Maior sequência de vitórias: 5, da 7ª à 11ª rodada
Maior sequência de derrotas: –
Maior sequência de invencibilidade: 10, da 7ª à 16ª rodada
Maior sequência sem vencer: 3, da 2ª à 4ª rodada
Artilheiro: Zlatan Ibrahimovic, 11 gols
Fair play: 34 cartões amarelos, 2 vermelhos

Time-base
Abbiati; Abate, Thiago Silva, Nesta (Bonera), Antonini; Aquilani (Seedorf), van Bommel, Nocerino; Boateng (Seedorf); Ibrahimovic, Robinho.

Treinador
Massimiliano Allegri. Desde a temporada 2010-11, a fórmula é a mesma: Allegri não abre mão de um Milan que jogue no 4-3-1-2 e atue de forma bastante coletiva. Meio-campistas fazem um trabalho muito bom no meio-campo, formando um conjunto que defendia melhor no ano passado, mas que tem criado com eficiência ainda maior: o Milan tem o melhor ataque da competição com 35 gols, oito a mais que a Juventus. Bater de frente com Pato, no entanto, pode trazê-lo problemas diplomáticos muito difíceis de contornar, especialmente porque nos últimos anos, quando Silvio Berlusconi se afastou da presidência do clube para seguir sua carreira política, sua filha Barbara, namorada de Pato, representou sua voz dentro do clube. Pressionado, qualquer fracasso pode azedar ainda mais suas relações com a alta cúpula rossonera e afastá-lo do comando do time. Vencer é mais que necessário.

Destaque
Kevin-Prince Boateng. Quem diria que o “príncipe” ganês teria tanto destaque em Milanello?

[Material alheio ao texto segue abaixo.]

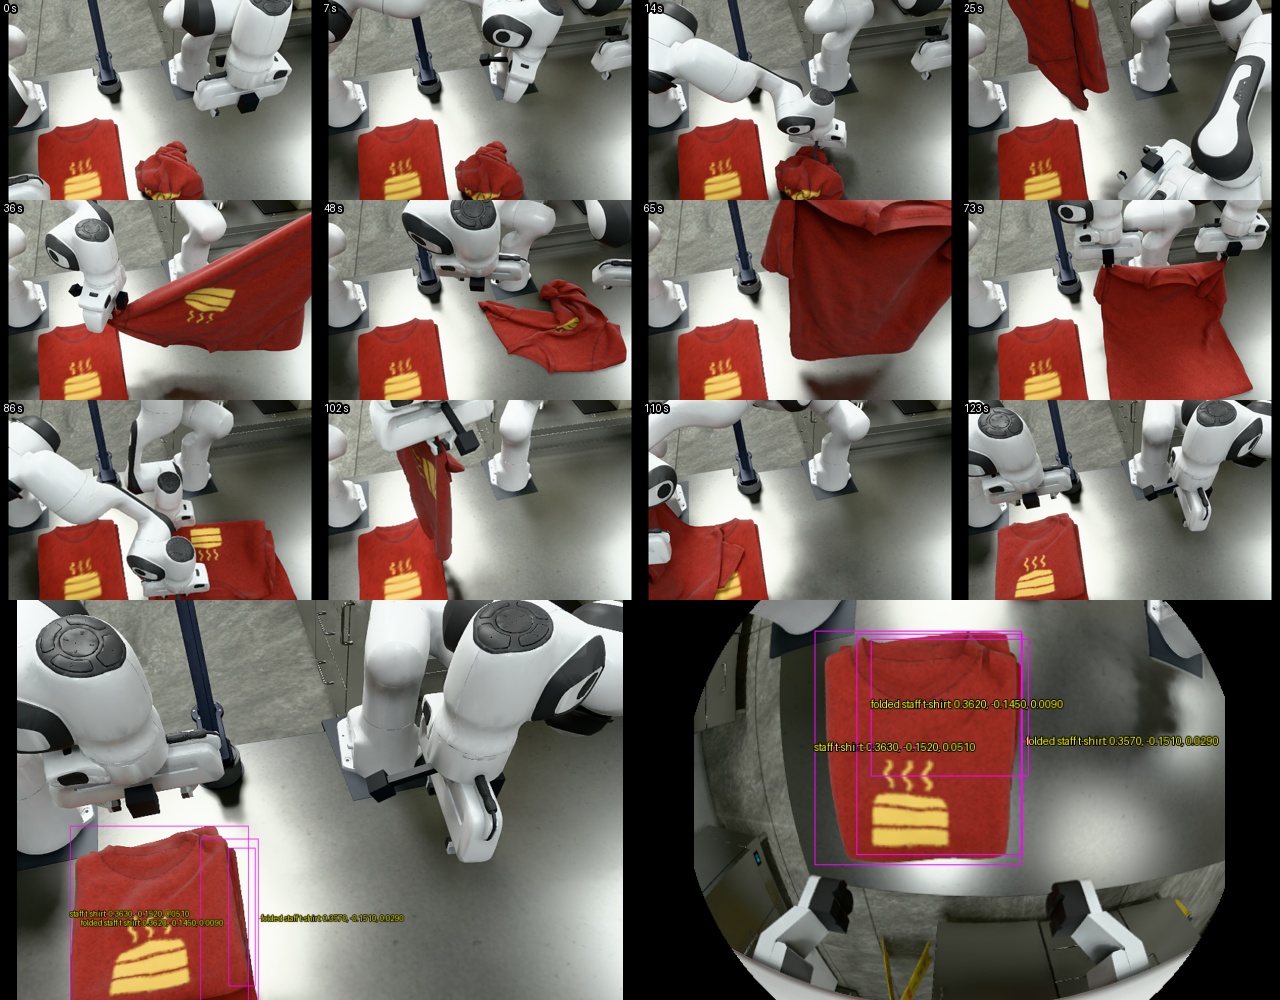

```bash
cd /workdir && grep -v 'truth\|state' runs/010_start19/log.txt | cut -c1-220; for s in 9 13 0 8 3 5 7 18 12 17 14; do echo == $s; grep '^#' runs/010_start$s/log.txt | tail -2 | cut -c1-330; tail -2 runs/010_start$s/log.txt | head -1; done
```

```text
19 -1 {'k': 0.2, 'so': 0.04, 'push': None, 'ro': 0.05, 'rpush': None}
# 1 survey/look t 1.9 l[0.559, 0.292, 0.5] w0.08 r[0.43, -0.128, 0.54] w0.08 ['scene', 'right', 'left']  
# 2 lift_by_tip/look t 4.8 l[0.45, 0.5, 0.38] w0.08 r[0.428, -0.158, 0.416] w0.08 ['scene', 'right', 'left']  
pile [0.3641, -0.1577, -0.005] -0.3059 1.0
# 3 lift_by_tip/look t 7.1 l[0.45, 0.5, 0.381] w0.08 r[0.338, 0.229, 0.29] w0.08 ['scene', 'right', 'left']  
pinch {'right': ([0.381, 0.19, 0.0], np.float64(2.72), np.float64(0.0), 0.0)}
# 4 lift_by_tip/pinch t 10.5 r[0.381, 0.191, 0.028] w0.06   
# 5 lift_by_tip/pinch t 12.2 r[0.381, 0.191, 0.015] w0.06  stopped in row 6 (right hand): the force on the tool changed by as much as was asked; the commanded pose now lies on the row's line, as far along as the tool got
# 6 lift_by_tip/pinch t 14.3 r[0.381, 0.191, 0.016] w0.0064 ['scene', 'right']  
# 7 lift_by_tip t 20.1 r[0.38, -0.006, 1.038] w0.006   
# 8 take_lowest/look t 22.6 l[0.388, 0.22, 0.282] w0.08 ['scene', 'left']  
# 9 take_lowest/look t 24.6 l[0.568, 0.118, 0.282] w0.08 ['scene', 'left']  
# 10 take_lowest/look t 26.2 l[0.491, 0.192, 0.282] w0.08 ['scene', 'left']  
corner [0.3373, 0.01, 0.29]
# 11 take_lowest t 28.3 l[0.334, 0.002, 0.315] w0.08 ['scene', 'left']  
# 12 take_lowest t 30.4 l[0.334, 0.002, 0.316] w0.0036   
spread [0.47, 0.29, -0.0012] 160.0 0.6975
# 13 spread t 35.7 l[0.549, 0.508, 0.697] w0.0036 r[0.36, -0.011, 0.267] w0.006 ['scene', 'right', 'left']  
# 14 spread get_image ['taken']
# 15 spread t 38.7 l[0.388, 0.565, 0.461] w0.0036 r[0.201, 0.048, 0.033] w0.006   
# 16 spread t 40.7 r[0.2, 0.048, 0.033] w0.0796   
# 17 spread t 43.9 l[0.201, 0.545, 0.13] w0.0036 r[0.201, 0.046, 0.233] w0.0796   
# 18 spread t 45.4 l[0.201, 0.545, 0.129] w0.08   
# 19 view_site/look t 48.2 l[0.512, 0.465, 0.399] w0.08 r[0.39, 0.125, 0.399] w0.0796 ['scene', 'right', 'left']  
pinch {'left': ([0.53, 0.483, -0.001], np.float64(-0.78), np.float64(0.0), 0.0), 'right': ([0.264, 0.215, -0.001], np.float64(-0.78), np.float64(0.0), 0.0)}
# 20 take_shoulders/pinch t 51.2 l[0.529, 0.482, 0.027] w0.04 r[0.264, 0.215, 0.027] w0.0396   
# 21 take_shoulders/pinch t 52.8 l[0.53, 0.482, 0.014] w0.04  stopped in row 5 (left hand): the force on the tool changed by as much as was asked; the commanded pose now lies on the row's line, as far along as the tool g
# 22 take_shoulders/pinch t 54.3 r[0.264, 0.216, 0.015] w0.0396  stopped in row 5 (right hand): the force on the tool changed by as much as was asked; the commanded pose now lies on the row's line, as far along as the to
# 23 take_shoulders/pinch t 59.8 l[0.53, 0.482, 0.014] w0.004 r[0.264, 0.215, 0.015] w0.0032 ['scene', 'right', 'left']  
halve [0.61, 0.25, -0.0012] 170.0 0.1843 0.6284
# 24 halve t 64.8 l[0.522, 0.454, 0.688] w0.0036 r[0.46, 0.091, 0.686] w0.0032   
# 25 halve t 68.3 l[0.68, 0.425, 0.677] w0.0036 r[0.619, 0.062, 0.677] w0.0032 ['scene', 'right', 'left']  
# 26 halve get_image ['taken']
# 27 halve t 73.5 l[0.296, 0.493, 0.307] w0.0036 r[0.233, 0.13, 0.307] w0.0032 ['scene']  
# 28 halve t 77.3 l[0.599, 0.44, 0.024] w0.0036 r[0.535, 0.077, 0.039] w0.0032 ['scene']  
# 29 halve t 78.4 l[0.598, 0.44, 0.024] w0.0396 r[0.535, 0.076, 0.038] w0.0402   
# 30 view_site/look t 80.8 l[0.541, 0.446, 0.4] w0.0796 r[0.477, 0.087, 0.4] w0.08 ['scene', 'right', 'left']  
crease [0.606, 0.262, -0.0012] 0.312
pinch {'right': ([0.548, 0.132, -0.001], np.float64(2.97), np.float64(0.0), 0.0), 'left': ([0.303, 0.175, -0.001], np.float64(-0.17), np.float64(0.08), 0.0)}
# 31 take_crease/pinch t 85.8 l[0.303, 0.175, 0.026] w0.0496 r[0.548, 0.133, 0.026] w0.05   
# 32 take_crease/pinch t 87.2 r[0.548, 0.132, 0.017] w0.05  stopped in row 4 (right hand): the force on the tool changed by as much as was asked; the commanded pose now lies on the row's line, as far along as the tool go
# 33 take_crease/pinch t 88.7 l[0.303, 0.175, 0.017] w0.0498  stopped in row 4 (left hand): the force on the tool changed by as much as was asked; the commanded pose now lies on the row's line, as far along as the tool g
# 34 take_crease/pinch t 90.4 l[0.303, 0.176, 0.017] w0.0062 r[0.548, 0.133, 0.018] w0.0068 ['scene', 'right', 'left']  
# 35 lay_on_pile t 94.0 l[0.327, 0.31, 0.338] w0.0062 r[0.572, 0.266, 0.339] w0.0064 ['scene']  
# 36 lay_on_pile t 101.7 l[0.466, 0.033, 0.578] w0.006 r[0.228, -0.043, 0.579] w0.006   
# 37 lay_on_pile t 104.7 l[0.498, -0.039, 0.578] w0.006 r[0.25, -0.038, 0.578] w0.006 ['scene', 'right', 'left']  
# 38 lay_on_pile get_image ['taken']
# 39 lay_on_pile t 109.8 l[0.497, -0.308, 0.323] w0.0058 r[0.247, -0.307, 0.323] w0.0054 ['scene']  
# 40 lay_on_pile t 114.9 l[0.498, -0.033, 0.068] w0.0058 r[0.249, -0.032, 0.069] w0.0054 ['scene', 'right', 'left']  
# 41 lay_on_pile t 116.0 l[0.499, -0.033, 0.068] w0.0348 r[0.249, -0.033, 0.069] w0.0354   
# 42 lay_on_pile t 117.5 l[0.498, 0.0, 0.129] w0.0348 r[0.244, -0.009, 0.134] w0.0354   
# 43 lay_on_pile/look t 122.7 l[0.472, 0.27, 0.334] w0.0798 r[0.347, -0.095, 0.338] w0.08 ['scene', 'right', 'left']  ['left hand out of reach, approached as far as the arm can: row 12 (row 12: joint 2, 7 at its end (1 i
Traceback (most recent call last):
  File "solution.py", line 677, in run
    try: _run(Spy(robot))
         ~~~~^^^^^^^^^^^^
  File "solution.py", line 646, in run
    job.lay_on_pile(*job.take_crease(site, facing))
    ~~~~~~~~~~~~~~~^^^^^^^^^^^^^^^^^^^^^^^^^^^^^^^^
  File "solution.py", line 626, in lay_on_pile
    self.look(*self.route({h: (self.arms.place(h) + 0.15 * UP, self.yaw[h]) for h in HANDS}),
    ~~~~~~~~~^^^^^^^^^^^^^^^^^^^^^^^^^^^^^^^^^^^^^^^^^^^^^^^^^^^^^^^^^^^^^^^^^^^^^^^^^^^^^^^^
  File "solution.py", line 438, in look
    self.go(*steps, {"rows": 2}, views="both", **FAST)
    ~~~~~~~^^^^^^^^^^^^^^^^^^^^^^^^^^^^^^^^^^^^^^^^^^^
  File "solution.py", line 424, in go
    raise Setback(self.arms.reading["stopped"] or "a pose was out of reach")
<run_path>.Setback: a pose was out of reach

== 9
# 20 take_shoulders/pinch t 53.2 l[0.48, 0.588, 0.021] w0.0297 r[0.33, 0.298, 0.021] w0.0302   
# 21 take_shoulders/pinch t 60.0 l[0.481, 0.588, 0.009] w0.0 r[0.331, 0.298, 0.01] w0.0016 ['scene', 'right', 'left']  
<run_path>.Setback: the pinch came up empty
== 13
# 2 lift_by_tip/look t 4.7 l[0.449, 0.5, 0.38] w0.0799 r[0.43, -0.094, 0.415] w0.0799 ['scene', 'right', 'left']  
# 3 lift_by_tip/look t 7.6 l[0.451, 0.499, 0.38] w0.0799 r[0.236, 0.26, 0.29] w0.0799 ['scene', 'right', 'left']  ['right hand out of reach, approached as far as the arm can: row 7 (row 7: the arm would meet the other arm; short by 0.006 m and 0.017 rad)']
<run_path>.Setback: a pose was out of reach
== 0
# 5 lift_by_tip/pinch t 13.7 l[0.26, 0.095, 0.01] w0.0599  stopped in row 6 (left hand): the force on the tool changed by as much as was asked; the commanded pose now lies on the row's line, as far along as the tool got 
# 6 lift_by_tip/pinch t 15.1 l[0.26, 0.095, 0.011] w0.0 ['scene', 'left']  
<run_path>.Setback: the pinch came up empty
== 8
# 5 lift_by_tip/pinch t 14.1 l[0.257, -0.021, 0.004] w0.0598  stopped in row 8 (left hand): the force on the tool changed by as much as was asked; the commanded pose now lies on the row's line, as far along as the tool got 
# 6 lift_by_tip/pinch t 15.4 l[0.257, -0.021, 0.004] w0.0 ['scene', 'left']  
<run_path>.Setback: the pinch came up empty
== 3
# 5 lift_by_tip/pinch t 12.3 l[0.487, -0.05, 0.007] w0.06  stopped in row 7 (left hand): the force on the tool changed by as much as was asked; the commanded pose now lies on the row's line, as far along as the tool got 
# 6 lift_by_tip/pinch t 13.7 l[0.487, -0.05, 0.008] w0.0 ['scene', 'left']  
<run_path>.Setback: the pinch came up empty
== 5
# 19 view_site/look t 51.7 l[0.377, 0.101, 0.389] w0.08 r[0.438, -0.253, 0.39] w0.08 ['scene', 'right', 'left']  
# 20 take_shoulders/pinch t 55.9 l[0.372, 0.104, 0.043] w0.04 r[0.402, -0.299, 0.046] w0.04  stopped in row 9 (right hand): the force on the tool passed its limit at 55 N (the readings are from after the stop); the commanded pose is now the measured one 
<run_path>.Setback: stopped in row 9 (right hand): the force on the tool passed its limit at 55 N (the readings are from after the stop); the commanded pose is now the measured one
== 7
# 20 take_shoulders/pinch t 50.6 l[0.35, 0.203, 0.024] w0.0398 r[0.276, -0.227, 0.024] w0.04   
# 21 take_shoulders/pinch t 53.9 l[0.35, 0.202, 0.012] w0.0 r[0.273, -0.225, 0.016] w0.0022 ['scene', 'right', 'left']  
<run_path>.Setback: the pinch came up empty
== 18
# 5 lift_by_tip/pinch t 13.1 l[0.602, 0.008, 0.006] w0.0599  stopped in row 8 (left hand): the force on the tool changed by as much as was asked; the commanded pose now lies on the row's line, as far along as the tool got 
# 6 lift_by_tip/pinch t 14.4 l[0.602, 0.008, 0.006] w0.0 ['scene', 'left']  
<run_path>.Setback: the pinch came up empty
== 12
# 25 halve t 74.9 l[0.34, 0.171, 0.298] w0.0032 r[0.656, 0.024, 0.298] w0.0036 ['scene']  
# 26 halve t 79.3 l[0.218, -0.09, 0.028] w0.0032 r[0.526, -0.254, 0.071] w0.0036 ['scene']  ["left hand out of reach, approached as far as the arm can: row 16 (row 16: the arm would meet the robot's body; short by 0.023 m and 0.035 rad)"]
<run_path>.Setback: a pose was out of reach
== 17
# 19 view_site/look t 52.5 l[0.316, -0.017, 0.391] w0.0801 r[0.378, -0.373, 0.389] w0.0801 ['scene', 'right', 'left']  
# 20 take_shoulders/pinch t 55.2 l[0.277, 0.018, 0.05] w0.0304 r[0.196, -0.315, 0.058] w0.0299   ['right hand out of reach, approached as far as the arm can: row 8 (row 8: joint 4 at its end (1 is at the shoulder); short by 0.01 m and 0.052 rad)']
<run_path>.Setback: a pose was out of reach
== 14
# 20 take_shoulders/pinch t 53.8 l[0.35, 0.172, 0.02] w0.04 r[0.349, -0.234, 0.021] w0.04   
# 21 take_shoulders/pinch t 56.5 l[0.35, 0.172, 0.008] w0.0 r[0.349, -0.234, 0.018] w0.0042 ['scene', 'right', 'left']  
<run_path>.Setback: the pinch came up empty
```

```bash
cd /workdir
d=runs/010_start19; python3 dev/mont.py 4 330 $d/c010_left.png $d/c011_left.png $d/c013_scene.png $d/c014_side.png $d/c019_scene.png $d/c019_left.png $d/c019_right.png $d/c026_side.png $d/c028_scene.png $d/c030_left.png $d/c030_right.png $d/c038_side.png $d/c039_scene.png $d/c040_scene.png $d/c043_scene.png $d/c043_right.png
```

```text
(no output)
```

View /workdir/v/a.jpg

Hoje, o Milan joga bem quando Boateng aparece para o jogo. Trequartista no 4-3-1-2 de Allegri, ele é o termômetro de um time que tem Ibrahimovic como maior destaque individual e fazedor de gols (são 11 até agora), mas que depende muito da chegada de meio-campistas ao ataque. Desde a última temporada, Allegri prioriza bastante a participação dos meias na construção e finalização das jogadas e, realizando esta função, Boateng achou seu espaço. É por esta característica do esquema que, além dele, nomes como Seedorf, Aquilani e Nocerino tem tanta importância para a fluência de jogo do Milan. Aposentado precocemente por espontânea vontade da seleção de seu país, Boateng ainda pode se dedicar exclusivamente ao clube, uma grande vantagem para o Diavolo que, por exemplo, não vai precisar abrir mão dele em janeiro, quando ocorre a Copa Africana de Nações. No meio-campo, quem também está voando é Nocerino, maior pechincha e melhor custo-benefício de todo o mercado de verão. O ex-jogador do Palermo custou apenas 500 mil euros a Silvio Berlusconi e tem correspondido muito bem, substituindo Gattuso (afastado por um problema no olho) à altura e sendo frequentemente o melhor em campo. Além disso, é o vice-artilheiro do time, com seis gols.

Decepção
Alexandre Pato. O namorado de Barbara Berlusconi, filha do manda-chuva do clube não tem feito uma temporada que mereça elogios. Pato marcou apenas um gol no campeonato italiano e acumulou péssimas exibições, frequentemente embaralhando posições em campo com Ibrahimovic. O atacante já chegou a alfinetar Allegri publicamente, dizendo que “se ele quer que eu jogue melhor, deve me explicar como. Ancelotti fazia isso”. O mal estar entre os dois (dizem as más línguas que a relação entre jogador e técnico é conturbada) já tem levado a especulações que cogitam uma venda multimilionária ao Paris Saint-Germain, que estaria disposto a pagar quase 50 milhões de euros por ele. O Milan não pensa em vendê-lo – sorte dele que é genro do dono do clube. Além de Pato, outro que não tem correspondido às expectativas é Mexès, que demorou demais de voltar de lesão sofrida quando ainda atuava pela Roma, na última temporada, e fez jogos ruins na reta final de 2011.

Perspectiva
Título. O elenco milanista é o mais forte da Serie A e, após se recuperar de um início de campeonato ruim, o time já se igualou em número de pontos à Juventus, dividindo a liderança. O futebol ainda não é o mesmo daquele demonstrado na última temporada, mas ao menos o ataque tem funcionado bem e é, de longe, o mais produtivo do torneio. Resta, agora, melhorar o desempenho da defesa: a da Juventus tem se saído melhor e, já que as duas grandes estão empatadas em pontos, levar menos gols pode ser o fiel da balança. Além disso, dosar bem a preocupação com campeonato e Liga dos Campeões pode ser o segredo para que o Milan garanta o bicampeonato, já que a Juve não joga competições continentais e deve ter menos desgastes físicos até o fim da temporada.